If it had been Cranestoft, he would have confronted her with it by now, especially if he suspected her visit to Dr. Ravensberg. If a servant had taken it, it would have been passed on to the Regent, too. Annabel pressed the shutter into place and turned her back to the window. Her fingers screwed up a chunk of her dressing gown as she paced back and forth, the marble tiles cold against her naked feet.
She stopped by the window again and looked out. Turning the handle and pushing the glass doors open, she wrapped her gown around her and stepped onto the balcony.
It was a cool night and a gentle breeze played at her hair as she breathed in the soft air, scented with flowers and the distant, damp aroma of the forest. It had rained a little during the night and the balcony was wet. Above her, she made out the nearest islands, and the more distant ones in the Outer Archipelago twinkled like tiny stars. What lay beyond the archipelago, out in the inky vastness of the Dark Sea? Where had that ship come from and what had become of her crew?
“Your Highness!”
Annabel’s heart somersaulted in her breast. She whipped around and almost slipped on the slick slabs. Katy rushed forward and caught her arm before she could fall.

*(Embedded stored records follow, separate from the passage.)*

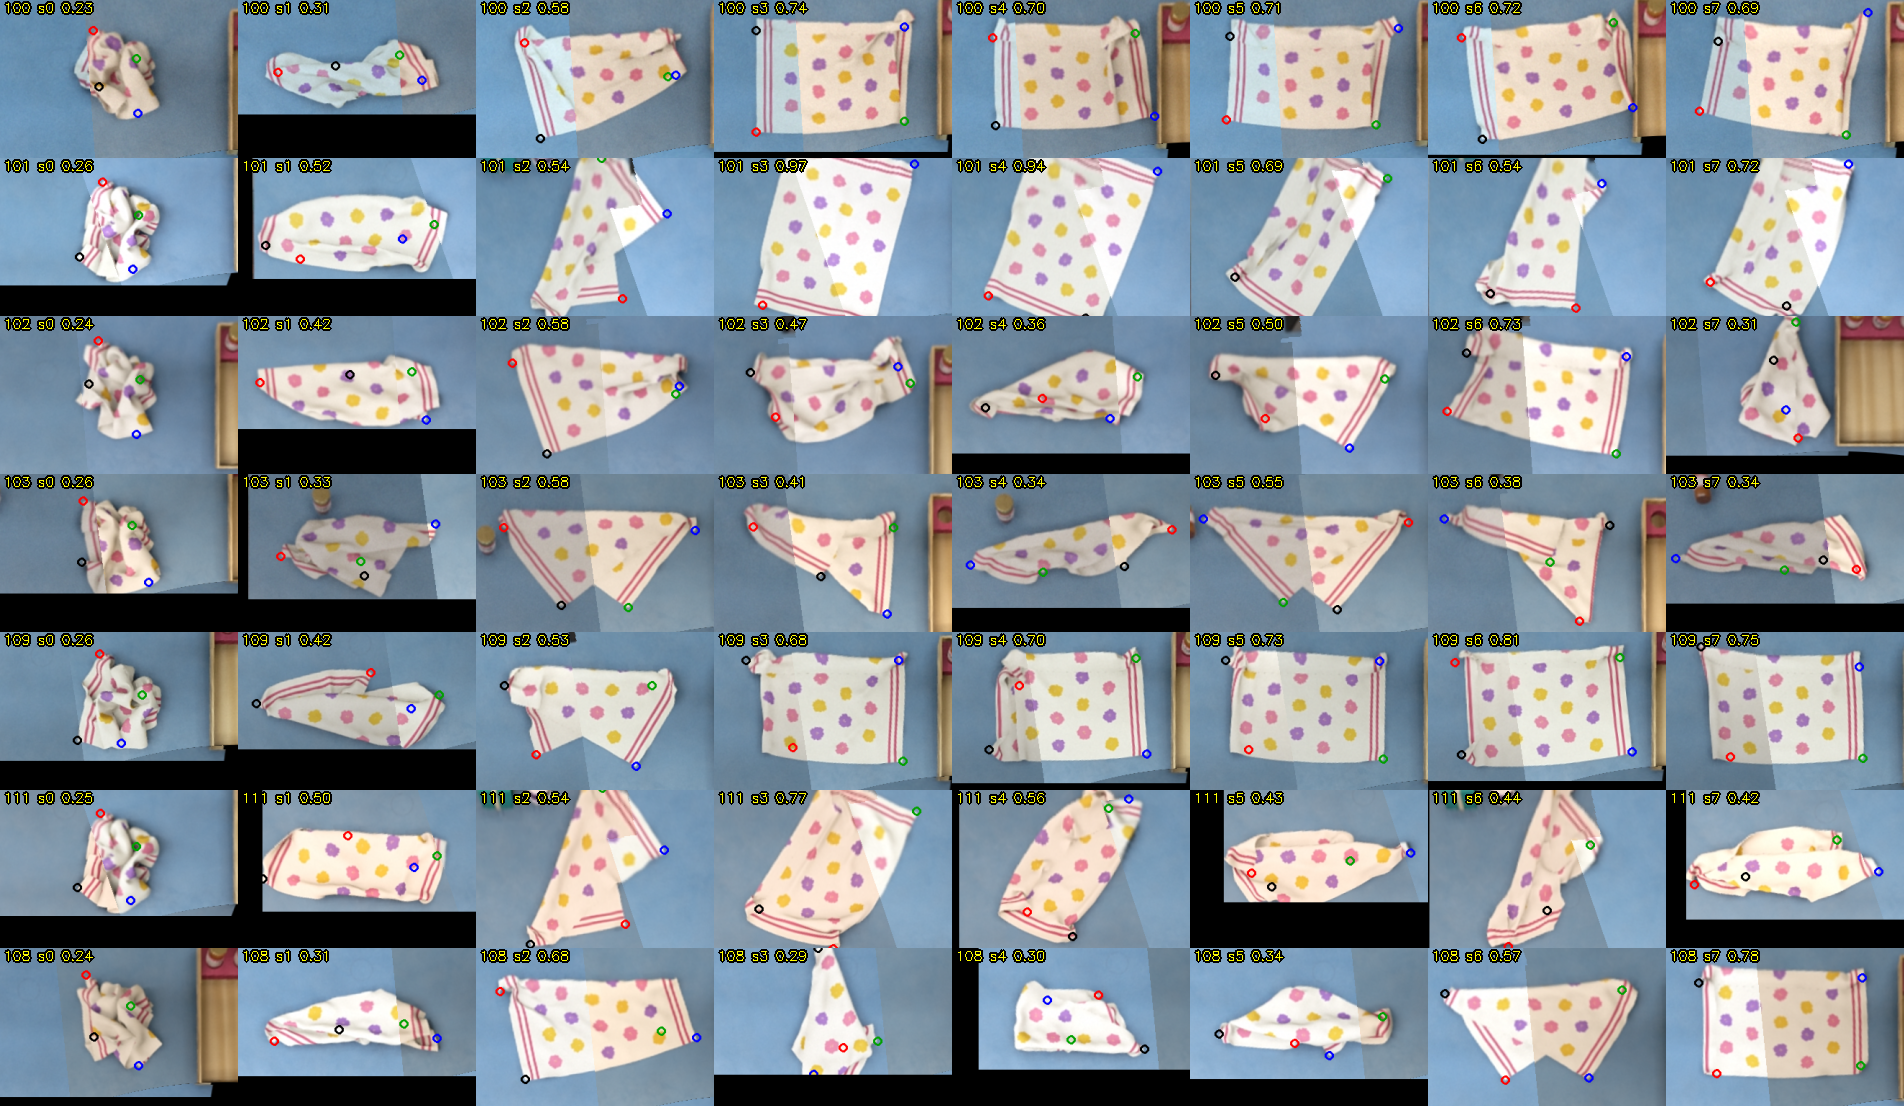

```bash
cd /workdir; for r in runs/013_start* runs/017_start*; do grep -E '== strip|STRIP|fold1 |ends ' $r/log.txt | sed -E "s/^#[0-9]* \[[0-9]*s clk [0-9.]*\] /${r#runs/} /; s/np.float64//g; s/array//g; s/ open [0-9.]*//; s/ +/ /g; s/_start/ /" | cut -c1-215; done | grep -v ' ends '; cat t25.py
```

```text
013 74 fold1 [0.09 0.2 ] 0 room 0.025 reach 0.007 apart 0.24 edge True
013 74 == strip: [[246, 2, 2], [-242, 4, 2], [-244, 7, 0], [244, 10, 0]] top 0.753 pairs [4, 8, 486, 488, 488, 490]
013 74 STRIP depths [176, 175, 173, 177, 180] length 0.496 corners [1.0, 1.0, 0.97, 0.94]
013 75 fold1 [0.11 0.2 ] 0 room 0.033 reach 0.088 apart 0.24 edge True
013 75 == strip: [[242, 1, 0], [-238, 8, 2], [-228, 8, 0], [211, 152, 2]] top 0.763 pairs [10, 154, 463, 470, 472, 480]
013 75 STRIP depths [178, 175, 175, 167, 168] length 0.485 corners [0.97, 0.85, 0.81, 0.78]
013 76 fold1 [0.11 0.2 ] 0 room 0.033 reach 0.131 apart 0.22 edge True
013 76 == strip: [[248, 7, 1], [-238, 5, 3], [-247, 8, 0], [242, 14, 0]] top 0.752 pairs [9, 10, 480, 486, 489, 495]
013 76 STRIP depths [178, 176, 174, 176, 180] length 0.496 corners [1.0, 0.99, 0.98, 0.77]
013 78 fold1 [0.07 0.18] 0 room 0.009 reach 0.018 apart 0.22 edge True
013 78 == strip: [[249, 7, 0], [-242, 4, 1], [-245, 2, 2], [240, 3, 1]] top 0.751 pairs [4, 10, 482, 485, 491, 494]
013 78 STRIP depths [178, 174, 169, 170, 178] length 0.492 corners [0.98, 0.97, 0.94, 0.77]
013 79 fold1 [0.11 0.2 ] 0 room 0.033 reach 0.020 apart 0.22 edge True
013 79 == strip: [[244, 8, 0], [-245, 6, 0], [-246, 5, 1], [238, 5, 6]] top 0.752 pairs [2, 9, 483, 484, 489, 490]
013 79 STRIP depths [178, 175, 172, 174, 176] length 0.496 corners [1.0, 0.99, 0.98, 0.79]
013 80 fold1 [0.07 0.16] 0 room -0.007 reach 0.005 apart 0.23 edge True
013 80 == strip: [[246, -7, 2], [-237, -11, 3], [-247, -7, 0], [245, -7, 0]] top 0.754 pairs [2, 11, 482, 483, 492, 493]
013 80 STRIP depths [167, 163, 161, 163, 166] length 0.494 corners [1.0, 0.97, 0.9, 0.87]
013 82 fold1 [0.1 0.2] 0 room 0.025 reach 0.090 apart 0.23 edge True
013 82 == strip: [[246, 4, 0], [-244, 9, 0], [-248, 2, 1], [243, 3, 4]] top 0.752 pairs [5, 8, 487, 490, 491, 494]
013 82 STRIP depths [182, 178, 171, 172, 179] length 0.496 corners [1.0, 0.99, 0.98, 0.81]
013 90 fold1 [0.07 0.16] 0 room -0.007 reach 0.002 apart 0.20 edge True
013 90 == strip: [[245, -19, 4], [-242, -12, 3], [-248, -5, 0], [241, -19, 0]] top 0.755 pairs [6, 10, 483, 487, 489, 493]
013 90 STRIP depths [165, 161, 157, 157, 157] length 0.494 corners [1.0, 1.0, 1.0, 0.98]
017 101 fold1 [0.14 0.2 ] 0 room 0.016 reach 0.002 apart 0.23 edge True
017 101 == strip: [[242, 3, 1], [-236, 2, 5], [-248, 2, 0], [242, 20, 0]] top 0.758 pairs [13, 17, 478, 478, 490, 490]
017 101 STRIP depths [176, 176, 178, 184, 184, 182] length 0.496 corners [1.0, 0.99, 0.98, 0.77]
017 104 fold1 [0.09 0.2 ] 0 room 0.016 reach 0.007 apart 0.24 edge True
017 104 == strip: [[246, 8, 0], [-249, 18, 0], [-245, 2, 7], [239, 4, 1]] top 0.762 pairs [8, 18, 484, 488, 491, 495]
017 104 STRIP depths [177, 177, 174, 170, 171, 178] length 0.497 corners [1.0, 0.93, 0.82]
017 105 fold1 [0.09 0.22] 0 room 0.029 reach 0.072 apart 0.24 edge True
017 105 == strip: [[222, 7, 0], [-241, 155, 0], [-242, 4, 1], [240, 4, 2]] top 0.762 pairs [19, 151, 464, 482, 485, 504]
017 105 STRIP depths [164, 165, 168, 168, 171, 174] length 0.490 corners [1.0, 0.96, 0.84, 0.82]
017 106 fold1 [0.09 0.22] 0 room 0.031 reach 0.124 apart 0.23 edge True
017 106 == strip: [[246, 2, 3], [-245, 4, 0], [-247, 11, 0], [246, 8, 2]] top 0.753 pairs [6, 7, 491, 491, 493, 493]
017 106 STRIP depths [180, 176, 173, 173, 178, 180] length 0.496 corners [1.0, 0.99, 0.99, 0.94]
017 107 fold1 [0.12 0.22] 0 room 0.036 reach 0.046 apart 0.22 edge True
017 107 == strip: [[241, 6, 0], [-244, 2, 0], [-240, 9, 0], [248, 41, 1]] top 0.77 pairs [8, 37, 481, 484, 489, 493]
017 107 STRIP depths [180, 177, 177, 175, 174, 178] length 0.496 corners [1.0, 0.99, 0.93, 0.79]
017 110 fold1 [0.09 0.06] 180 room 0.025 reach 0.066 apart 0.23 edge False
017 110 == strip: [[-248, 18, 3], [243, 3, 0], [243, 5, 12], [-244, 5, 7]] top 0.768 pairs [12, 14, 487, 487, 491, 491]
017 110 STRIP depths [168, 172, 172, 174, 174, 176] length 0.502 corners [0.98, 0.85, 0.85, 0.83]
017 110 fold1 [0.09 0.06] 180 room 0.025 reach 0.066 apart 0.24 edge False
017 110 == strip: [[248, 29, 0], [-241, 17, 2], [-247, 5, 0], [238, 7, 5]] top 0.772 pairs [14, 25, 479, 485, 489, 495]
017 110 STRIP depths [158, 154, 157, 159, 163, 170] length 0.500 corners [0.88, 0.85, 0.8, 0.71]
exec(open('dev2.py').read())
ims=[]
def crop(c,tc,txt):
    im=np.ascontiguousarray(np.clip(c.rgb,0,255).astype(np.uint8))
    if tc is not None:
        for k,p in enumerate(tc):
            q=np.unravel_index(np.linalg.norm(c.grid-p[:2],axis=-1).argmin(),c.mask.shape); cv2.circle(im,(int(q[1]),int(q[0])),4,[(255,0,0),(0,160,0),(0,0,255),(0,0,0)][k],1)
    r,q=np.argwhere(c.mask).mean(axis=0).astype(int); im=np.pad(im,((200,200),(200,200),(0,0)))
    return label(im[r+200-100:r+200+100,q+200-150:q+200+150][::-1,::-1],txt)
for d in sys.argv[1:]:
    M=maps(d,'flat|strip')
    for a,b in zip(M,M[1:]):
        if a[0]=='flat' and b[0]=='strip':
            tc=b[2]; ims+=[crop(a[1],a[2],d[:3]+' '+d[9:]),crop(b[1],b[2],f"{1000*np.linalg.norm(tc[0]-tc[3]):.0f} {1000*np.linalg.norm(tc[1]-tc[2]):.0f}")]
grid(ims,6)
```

“Katy,” Annabel said. “You gave me the fright of my life!”
“Not so much of a fright as you gave me when I got up for a glass of water to find your bed empty and no sign of you anywhere.”
“Well, I’m safe.”
“What are you doing out here? And barefoot, too – you’ll catch your death.”
“I couldn’t sleep. I was just looking at the sky. Day dreaming.”
“Well you can’t have been day dreaming in the middle of the night, Your Highness. If you want to dream, please come back to bed and get yourself warm.” The maid touched her hand to Annabel’s arm. “You’re chilled as a corpse,” she said. “Come on. Princess or not, it’s my duty to take care of you. Back to bed, Your Highness.”
Annabel smiled. Sometimes being bossed about by Katy was the most comforting thing she knew. She linked her arm through her maid’s and let the good lady lead her back to her bed chamber. As they approached the door, the guard, seated once more, leapt up and stood to attention. Katy looked daggers at him. “Fat lot of good you are!” she said, ushering Annabel inside and slamming the door in his face before he had time to protest.
Ten minutes later and Annabel was in bed again, a cup of hot cocoa steaming on the table beside her and a foot warmer tucked under the sheets.
“Good night, Your Highness,” said Katy, yawning. “Sleep well.” Then she curtsied and returned to the adjacent chamber.
But Annabel did not have a good night. She lay awake until almost dawn, tossing and turning, her mind tumbling over troubled thoughts. When at last she drifted off to sleep, the distant birds in the far away forest were beginning their morning chorus. Annabel’s eyelids fluttered and closed. She laid still at last, the cocoa cold and untouched beside her.